5
Сегодня в раю был еврейский день. Целая толпа раввинов в черных сюртуках и специфических раввинских шляпах, из-под которых выбивались пейсы, выстроилась полукругом на поле и наблюдала, как трое волчат и пятеро поросят затеяли дружескую потасовку стенка на стенку. Бомж горделиво прохаживался перед зрителями, время от времени он обращался то к одному, то к другому с какими-то не то вопросами, не то пояснениями.
Сверху было хорошо видно, что трава в месте презентации вытоптана очень сильно. Если считать, что все это вытоптали евреи, приходится признать, что они все утро танцевали свою джангу или как у них там называется главный религиозный танец.
— Он приводит все группы в одно и то же место, — сказал я.
— Угу, — согласилась Головастик. — У меня есть идея. Как думаешь, за час-полтора они еще не успеют закончить?
Я молча пожал плечами, вспомнил, что невидим, и сказал:
— Не знаю.
— Все равно попробуем, — решила Головастик. — Полетели обратно. И напомни мне видеокамеру взять.
— Может, не надо? — запротестовал я. — Бомж узнает, что мы с Леной поселились у него в раю, начнет ругаться…
— Пусть ругается.
— Лене неприятно будет.
— И хорошо, что неприятно, — решительно заявила Головастик. — Ей давно уже пора завязывать со слепым поклонением. Она и сама понимает в глубине души, что Бомж недостоин поклонения.
— А кто достоин? — спросил я. — Ты?
Головастик невесело рассмеялась.
— Поклонения недостоин никто, — заявила она. — Мы с тобой не собаки, чтобы вилять хвостом и выпрашивать подачку. Жить надо умом, а не молитвами. Жалко Лену, хорошая девчонка, а так страдает… Ладно, полетели уж.
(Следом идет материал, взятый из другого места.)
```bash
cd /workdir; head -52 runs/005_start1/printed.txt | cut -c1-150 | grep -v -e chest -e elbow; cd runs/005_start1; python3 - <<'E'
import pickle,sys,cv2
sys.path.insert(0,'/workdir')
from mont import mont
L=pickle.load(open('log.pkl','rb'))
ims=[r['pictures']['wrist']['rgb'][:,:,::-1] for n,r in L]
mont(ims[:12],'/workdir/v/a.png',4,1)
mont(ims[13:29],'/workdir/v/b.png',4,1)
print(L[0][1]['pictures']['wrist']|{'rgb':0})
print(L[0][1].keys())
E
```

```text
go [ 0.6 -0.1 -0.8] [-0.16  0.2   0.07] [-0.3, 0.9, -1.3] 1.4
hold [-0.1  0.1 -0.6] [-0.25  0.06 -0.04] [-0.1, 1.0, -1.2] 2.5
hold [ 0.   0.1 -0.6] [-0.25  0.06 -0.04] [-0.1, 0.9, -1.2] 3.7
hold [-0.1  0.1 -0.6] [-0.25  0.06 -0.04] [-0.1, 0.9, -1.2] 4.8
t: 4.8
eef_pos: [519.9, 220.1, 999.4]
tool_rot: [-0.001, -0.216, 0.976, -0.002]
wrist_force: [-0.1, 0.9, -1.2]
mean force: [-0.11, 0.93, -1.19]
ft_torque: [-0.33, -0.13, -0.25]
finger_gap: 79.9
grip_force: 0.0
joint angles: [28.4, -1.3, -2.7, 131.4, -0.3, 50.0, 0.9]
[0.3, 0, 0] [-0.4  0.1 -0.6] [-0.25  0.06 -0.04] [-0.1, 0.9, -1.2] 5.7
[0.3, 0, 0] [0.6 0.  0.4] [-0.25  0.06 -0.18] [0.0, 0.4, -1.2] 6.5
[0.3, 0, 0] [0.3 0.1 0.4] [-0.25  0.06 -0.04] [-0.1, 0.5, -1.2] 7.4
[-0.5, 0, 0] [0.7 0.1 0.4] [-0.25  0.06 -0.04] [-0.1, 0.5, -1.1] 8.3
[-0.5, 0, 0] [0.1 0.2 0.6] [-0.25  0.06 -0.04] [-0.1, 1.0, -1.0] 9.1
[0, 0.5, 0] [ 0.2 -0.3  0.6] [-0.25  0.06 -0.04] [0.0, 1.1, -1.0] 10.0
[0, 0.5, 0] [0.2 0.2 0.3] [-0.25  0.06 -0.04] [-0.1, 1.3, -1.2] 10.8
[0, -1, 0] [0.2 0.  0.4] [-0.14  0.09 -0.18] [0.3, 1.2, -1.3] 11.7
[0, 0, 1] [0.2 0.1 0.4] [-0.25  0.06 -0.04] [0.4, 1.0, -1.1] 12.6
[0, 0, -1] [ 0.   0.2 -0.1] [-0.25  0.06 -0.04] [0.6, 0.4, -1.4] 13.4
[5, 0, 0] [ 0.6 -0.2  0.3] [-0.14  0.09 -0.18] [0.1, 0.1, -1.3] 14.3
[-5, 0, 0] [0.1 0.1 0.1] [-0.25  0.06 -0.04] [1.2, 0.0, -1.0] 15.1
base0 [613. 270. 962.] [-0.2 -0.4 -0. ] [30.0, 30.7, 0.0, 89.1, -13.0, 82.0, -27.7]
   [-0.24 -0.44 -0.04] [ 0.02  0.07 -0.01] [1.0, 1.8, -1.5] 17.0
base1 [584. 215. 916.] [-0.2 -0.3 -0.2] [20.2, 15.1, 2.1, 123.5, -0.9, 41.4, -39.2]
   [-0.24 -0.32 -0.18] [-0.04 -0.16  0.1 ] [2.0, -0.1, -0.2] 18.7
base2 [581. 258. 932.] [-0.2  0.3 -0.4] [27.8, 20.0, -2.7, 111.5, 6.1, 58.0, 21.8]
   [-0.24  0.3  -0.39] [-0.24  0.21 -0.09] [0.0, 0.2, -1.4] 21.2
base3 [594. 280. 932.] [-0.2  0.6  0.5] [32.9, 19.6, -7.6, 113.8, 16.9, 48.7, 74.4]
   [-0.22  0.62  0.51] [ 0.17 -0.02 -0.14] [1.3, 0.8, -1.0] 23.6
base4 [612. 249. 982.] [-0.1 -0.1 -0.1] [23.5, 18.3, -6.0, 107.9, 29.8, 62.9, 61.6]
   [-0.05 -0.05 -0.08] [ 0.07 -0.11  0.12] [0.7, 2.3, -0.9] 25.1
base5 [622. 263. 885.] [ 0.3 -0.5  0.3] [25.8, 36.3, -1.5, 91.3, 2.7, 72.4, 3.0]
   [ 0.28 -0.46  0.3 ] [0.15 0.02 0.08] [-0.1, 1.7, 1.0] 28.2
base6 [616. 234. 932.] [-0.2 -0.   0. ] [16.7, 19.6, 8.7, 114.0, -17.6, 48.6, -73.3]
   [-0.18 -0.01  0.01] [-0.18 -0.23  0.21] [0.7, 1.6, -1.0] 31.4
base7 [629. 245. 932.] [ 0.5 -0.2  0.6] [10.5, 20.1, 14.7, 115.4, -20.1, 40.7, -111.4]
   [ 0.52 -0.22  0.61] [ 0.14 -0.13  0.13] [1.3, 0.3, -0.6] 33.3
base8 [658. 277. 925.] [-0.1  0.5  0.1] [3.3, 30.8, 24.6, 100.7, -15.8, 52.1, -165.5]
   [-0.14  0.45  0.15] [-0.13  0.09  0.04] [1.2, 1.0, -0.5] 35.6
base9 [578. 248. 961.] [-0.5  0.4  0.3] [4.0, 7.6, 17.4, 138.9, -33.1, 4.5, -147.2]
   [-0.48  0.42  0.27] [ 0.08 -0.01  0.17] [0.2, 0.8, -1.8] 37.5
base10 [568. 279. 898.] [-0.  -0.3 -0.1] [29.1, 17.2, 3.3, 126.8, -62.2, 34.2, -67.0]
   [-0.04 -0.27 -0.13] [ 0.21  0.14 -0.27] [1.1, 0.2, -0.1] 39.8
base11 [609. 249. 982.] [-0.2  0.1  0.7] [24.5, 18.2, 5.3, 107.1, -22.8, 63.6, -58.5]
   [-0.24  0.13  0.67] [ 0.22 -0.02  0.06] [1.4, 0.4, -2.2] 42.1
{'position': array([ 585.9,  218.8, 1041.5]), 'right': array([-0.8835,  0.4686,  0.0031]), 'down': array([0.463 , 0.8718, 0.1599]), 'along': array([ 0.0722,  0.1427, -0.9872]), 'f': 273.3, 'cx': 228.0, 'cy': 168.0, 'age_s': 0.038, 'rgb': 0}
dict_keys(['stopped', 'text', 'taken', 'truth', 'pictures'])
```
— А чего лететь? — спросил я. — Давай лучше сразу телепортируемся.
— Точно! — воскликнула Головастик и хлопнула себя по лбу.
6
Через час евреи все еще были в раю. Только теперь они уже не созерцали райские красоты, не такие уж и замечательные, честно говоря, а дружно молились. Бомж молился вместе со всеми.
— Самому себе молится? — недоуменно спросил я.